【第114回】 息づかい

合気の体が出来ても、体が自由に機能しなければ技は効かない。体が機能するためには、息の使い方、呼吸が大事である。体は呼吸に合わせて動かさなければならない。初心者は体の動きに合わせて呼吸するので、力が出せないし、息が続かず、息切れしてしまう。

合気道では息を吸うこと、息を腹に入れることが大事である。息を吸っている間、体は柔軟になる。逆に、息を吐くと、通常、体は硬くなる。また息を吸っていると、相手にくっ付き易くなる。逆に、息を吐くと、相手と離れたり、弾き飛ばすことになる。勿論、修行を積めば、息を吐きながらでも体を柔らかくし、相手にくっ付く事も出来るようになる。

息を吸うことで掛かることが分かり易い技には、次のような稽古がある。息を吸うことで、相手を吸収し、相手と一つになり、相手を自由にし易くなることが実感できると同時に、この技の形を稽古することによって、息を吸う練習にもなるだろう。

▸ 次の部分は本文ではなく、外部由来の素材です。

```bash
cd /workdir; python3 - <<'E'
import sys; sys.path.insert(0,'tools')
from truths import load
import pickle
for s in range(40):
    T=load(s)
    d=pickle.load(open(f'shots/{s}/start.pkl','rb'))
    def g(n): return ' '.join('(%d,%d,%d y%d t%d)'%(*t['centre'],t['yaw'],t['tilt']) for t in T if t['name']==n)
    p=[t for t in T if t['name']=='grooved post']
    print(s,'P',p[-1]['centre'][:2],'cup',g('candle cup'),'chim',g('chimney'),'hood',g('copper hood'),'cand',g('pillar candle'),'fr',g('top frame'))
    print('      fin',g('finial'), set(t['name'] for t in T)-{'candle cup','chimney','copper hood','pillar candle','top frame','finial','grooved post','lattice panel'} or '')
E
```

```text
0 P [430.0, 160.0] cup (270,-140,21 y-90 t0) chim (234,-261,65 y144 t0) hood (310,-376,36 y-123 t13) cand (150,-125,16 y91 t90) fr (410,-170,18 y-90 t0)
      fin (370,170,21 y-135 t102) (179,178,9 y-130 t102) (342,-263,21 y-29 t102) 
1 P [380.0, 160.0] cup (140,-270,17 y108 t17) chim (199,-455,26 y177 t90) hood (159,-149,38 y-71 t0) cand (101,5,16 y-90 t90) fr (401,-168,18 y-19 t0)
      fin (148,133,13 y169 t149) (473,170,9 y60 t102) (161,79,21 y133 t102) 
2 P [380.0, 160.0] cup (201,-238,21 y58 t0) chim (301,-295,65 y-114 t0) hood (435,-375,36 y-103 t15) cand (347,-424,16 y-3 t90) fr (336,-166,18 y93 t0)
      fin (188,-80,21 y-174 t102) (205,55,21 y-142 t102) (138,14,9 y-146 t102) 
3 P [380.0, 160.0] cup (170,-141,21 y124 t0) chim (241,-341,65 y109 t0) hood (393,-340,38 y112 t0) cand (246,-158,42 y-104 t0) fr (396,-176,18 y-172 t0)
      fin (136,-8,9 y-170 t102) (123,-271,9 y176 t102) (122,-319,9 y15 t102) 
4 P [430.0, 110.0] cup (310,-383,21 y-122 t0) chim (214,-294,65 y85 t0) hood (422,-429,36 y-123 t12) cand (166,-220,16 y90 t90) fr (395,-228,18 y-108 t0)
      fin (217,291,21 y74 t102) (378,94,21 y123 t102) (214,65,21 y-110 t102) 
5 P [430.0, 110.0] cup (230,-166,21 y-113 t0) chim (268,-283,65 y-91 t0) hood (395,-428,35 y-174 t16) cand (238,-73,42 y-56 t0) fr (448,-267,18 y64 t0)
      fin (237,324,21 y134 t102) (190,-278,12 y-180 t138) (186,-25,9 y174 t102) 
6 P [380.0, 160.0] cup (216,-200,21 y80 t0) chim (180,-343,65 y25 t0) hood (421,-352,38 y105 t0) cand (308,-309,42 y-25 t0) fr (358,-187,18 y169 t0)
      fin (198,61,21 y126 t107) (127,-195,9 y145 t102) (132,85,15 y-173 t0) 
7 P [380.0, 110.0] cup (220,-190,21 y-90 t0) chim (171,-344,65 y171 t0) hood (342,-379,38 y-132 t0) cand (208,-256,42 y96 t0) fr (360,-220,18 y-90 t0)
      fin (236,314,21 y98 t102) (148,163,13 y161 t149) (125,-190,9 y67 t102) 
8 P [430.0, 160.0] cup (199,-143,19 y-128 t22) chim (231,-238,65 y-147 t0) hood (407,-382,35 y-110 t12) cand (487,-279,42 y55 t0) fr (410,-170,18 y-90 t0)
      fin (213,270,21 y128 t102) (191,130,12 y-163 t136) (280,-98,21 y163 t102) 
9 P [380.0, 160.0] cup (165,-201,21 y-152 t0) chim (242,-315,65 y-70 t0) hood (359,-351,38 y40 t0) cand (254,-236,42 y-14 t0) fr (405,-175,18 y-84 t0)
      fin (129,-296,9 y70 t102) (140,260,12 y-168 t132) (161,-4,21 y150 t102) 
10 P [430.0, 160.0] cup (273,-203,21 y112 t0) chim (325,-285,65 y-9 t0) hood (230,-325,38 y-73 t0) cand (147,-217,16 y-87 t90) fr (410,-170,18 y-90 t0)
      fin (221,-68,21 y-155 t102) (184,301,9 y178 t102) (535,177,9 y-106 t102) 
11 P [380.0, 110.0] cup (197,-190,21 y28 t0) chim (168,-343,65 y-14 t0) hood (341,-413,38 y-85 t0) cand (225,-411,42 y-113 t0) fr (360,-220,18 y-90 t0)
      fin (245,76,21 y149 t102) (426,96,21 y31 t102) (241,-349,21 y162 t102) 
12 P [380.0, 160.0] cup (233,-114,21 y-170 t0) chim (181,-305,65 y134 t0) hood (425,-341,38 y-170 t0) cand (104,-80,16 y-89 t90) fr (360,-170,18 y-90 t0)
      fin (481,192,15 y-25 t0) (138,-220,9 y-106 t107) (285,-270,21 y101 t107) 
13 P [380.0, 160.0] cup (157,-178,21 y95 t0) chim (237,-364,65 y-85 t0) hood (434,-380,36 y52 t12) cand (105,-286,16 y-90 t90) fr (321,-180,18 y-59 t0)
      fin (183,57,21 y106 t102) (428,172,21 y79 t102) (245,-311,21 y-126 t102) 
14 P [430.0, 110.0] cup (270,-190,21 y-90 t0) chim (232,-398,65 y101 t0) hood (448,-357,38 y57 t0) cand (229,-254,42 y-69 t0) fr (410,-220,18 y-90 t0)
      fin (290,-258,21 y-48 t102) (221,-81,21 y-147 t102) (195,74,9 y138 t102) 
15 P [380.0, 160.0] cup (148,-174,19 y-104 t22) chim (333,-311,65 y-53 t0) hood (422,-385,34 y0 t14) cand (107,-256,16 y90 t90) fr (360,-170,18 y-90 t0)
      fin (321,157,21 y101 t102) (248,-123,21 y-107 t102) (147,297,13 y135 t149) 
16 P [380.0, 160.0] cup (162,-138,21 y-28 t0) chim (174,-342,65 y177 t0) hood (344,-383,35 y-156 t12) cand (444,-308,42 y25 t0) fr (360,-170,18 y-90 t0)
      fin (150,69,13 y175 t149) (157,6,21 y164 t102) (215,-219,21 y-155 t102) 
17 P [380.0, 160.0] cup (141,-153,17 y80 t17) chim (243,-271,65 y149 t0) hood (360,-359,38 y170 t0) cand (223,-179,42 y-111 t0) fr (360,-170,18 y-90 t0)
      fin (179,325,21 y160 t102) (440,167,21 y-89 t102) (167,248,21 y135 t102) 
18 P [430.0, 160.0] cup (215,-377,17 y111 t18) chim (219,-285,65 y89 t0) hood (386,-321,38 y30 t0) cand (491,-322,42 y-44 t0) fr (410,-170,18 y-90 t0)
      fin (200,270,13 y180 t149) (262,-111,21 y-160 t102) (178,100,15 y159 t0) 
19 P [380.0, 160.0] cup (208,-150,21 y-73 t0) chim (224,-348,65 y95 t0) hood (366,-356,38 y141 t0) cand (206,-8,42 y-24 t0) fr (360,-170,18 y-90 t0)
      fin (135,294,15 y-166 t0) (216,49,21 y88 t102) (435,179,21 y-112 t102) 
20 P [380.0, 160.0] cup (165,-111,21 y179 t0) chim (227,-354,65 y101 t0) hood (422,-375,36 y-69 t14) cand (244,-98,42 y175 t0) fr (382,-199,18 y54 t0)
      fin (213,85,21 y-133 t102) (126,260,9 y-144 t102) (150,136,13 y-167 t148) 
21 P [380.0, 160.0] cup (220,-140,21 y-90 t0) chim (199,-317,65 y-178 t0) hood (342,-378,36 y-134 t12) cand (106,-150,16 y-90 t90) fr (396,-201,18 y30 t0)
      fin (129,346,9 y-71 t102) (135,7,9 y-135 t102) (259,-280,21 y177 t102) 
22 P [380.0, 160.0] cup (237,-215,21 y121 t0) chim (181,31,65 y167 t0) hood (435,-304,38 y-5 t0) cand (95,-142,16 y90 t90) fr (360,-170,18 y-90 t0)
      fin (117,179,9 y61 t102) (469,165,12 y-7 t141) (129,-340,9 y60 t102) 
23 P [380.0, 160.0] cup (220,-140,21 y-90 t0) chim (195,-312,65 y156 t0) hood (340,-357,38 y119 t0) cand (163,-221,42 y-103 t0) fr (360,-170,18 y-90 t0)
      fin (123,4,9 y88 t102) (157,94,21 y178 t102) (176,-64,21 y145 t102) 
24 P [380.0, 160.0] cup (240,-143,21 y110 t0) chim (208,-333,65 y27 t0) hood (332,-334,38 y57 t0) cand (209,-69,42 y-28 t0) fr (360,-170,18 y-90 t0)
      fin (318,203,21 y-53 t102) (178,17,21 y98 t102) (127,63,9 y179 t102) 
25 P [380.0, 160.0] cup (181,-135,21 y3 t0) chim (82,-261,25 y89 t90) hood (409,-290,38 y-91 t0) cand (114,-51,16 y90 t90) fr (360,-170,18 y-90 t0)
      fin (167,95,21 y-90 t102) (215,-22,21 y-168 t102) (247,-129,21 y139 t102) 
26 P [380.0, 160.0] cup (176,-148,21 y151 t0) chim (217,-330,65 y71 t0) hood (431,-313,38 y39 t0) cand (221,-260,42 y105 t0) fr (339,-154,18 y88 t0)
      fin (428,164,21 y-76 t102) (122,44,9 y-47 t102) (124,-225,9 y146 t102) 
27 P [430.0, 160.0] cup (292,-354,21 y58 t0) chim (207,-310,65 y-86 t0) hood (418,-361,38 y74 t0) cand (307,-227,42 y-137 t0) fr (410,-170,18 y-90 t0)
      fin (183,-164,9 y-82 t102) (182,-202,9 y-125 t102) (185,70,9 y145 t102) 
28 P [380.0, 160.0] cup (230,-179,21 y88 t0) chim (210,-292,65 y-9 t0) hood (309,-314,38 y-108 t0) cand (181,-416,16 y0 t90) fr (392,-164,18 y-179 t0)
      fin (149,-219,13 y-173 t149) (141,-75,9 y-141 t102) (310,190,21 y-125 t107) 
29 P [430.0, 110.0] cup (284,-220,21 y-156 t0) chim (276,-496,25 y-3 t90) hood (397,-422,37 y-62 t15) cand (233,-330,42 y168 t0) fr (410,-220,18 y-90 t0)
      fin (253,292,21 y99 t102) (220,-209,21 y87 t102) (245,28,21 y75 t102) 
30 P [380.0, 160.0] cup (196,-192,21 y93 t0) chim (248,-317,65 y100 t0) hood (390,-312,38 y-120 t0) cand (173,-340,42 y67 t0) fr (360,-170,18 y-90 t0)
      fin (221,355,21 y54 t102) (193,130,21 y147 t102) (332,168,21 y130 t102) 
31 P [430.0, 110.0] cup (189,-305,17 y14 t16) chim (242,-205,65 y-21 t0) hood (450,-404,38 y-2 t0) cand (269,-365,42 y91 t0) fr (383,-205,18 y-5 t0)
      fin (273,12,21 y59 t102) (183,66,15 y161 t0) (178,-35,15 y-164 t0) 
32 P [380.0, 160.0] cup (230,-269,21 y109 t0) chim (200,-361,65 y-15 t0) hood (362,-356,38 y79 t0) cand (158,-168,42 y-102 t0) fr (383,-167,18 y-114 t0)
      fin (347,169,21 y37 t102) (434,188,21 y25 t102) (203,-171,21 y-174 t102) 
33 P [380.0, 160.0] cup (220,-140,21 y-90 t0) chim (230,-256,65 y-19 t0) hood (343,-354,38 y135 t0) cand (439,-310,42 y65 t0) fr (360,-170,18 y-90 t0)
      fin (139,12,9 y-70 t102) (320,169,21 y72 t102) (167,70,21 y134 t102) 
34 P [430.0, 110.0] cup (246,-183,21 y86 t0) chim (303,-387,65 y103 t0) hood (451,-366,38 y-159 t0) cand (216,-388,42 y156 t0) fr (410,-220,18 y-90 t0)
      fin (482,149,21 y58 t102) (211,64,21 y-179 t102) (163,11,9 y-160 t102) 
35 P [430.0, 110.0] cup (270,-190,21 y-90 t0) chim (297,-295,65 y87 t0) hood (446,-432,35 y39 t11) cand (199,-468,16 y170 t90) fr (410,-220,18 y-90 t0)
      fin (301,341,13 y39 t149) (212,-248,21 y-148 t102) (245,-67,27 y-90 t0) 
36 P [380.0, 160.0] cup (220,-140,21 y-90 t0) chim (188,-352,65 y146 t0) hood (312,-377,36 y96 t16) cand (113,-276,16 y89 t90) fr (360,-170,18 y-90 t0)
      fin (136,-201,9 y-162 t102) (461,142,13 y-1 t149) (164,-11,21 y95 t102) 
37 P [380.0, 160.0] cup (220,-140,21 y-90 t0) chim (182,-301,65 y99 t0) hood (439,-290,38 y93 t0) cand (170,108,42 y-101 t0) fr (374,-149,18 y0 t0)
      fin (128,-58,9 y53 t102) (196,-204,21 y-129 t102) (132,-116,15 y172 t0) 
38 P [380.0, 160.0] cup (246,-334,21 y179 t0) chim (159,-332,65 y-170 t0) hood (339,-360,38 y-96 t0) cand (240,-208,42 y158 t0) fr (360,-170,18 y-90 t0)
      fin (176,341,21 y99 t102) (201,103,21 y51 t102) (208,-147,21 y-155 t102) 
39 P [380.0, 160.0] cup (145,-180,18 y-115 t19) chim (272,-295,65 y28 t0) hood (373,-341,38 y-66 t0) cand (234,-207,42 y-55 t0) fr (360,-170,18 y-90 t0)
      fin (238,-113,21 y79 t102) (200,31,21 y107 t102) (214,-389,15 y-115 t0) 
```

1.体の各部位を伸ばす体操。(息を吸いながら伸ばすことが重要)
2.正面打ちと横面打ち
3.片手取り四方投げと"腕首がらみ"
4.正面打ち入身投げ
5.胸取り二教裏
6.胸取りからみ技
7.後両手取り:三教、呼吸法、四方投げ
8.座技呼吸法
9.終末動作:背筋伸ばし

「わざ」は息に合わせなければ上手くいかない。息が合っていない体の動きは、死に体となるからである。そのためには、肺活量が多くなければならない。呼吸横隔膜と尾?骨横隔膜が充分働くように、呼吸の訓練も必要であろう。